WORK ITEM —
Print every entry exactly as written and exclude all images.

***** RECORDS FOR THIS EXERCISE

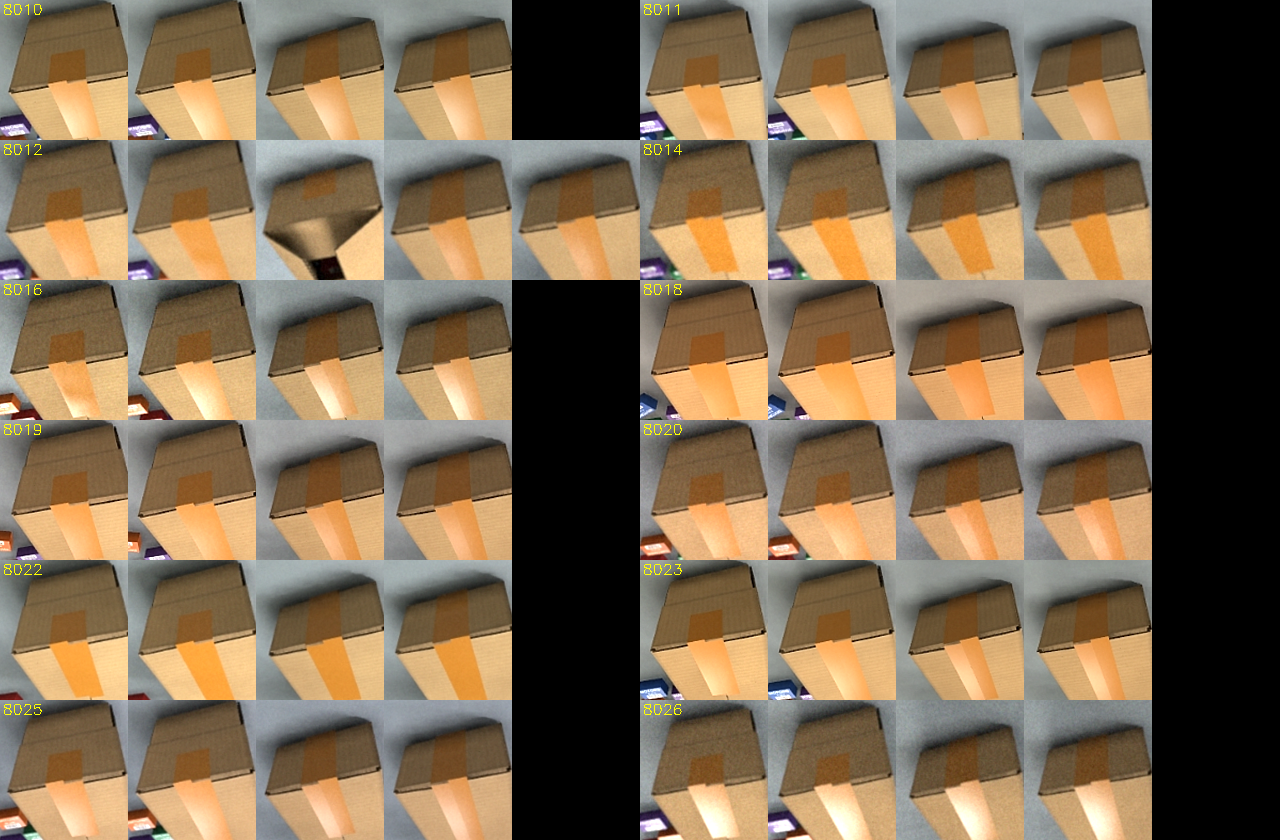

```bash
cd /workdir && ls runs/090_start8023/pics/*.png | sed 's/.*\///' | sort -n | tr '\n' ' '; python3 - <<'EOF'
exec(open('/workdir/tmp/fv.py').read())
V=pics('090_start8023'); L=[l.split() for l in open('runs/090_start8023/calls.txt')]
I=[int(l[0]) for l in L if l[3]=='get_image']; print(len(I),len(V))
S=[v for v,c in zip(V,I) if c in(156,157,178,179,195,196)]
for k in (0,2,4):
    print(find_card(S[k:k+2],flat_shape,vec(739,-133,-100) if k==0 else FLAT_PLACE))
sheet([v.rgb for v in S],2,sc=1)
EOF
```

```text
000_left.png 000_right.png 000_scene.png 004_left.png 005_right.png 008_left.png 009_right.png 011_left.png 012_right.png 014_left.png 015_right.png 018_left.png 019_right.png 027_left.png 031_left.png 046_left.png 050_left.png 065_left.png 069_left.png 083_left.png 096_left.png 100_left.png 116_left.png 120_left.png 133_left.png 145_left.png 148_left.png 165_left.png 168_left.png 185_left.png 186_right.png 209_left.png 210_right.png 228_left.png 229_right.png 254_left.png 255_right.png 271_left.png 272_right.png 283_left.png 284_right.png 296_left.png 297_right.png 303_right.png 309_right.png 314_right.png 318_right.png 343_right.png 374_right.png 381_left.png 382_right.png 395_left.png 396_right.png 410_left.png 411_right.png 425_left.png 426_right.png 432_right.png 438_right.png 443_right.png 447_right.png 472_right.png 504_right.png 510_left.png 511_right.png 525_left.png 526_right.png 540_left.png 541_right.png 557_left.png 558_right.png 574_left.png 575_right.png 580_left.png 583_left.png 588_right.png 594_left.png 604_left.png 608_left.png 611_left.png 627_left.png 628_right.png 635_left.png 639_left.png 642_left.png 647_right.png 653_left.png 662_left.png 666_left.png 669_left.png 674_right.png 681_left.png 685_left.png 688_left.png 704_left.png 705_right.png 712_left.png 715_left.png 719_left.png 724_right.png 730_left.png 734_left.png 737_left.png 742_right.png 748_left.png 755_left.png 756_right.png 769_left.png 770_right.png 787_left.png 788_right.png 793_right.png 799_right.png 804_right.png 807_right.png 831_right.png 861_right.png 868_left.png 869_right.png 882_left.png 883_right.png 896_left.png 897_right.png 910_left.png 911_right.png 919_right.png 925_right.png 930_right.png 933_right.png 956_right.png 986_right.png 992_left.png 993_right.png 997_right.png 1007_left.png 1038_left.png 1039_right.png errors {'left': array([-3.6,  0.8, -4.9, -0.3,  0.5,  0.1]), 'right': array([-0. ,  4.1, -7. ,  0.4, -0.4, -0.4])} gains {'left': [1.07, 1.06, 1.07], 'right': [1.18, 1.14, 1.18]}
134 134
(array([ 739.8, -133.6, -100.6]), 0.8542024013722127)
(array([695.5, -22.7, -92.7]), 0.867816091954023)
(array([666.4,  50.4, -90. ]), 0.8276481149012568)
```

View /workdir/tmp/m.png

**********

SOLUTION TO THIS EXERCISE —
```bash
cd /workdir && ls runs/090_start8023/pics/*.png | sed 's/.*\///' | sort -n | tr '\n' ' '; python3 - <<'EOF'
exec(open('/workdir/tmp/fv.py').read())
V=pics('090_start8023'); L=[l.split() for l in open('runs/090_start8023/calls.txt')]
I=[int(l[0]) for l in L if l[3]=='get_image']; print(len(I),len(V))
S=[v for v,c in zip(V,I) if c in(156,157,178,179,195,196)]
for k in (0,2,4):
    print(find_card(S[k:k+2],flat_shape,vec(739,-133,-100) if k==0 else FLAT_PLACE))
sheet([v.rgb for v in S],2,sc=1)
EOF
```

```text
000_left.png 000_right.png 000_scene.png 004_left.png 005_right.png 008_left.png 009_right.png 011_left.png 012_right.png 014_left.png 015_right.png 018_left.png 019_right.png 027_left.png 031_left.png 046_left.png 050_left.png 065_left.png 069_left.png 083_left.png 096_left.png 100_left.png 116_left.png 120_left.png 133_left.png 145_left.png 148_left.png 165_left.png 168_left.png 185_left.png 186_right.png 209_left.png 210_right.png 228_left.png 229_right.png 254_left.png 255_right.png 271_left.png 272_right.png 283_left.png 284_right.png 296_left.png 297_right.png 303_right.png 309_right.png 314_right.png 318_right.png 343_right.png 374_right.png 381_left.png 382_right.png 395_left.png 396_right.png 410_left.png 411_right.png 425_left.png 426_right.png 432_right.png 438_right.png 443_right.png 447_right.png 472_right.png 504_right.png 510_left.png 511_right.png 525_left.png 526_right.png 540_left.png 541_right.png 557_left.png 558_right.png 574_left.png 575_right.png 580_left.png 583_left.png 588_right.png 594_left.png 604_left.png 608_left.png 611_left.png 627_left.png 628_right.png 635_left.png 639_left.png 642_left.png 647_right.png 653_left.png 662_left.png 666_left.png 669_left.png 674_right.png 681_left.png 685_left.png 688_left.png 704_left.png 705_right.png 712_left.png 715_left.png 719_left.png 724_right.png 730_left.png 734_left.png 737_left.png 742_right.png 748_left.png 755_left.png 756_right.png 769_left.png 770_right.png 787_left.png 788_right.png 793_right.png 799_right.png 804_right.png 807_right.png 831_right.png 861_right.png 868_left.png 869_right.png 882_left.png 883_right.png 896_left.png 897_right.png 910_left.png 911_right.png 919_right.png 925_right.png 930_right.png 933_right.png 956_right.png 986_right.png 992_left.png 993_right.png 997_right.png 1007_left.png 1038_left.png 1039_right.png errors {'left': array([-3.6,  0.8, -4.9, -0.3,  0.5,  0.1]), 'right': array([-0. ,  4.1, -7. ,  0.4, -0.4, -0.4])} gains {'left': [1.07, 1.06, 1.07], 'right': [1.18, 1.14, 1.18]}
134 134
(array([ 739.8, -133.6, -100.6]), 0.8542024013722127)
(array([695.5, -22.7, -92.7]), 0.867816091954023)
(array([666.4,  50.4, -90. ]), 0.8276481149012568)
```

View /workdir/tmp/m.png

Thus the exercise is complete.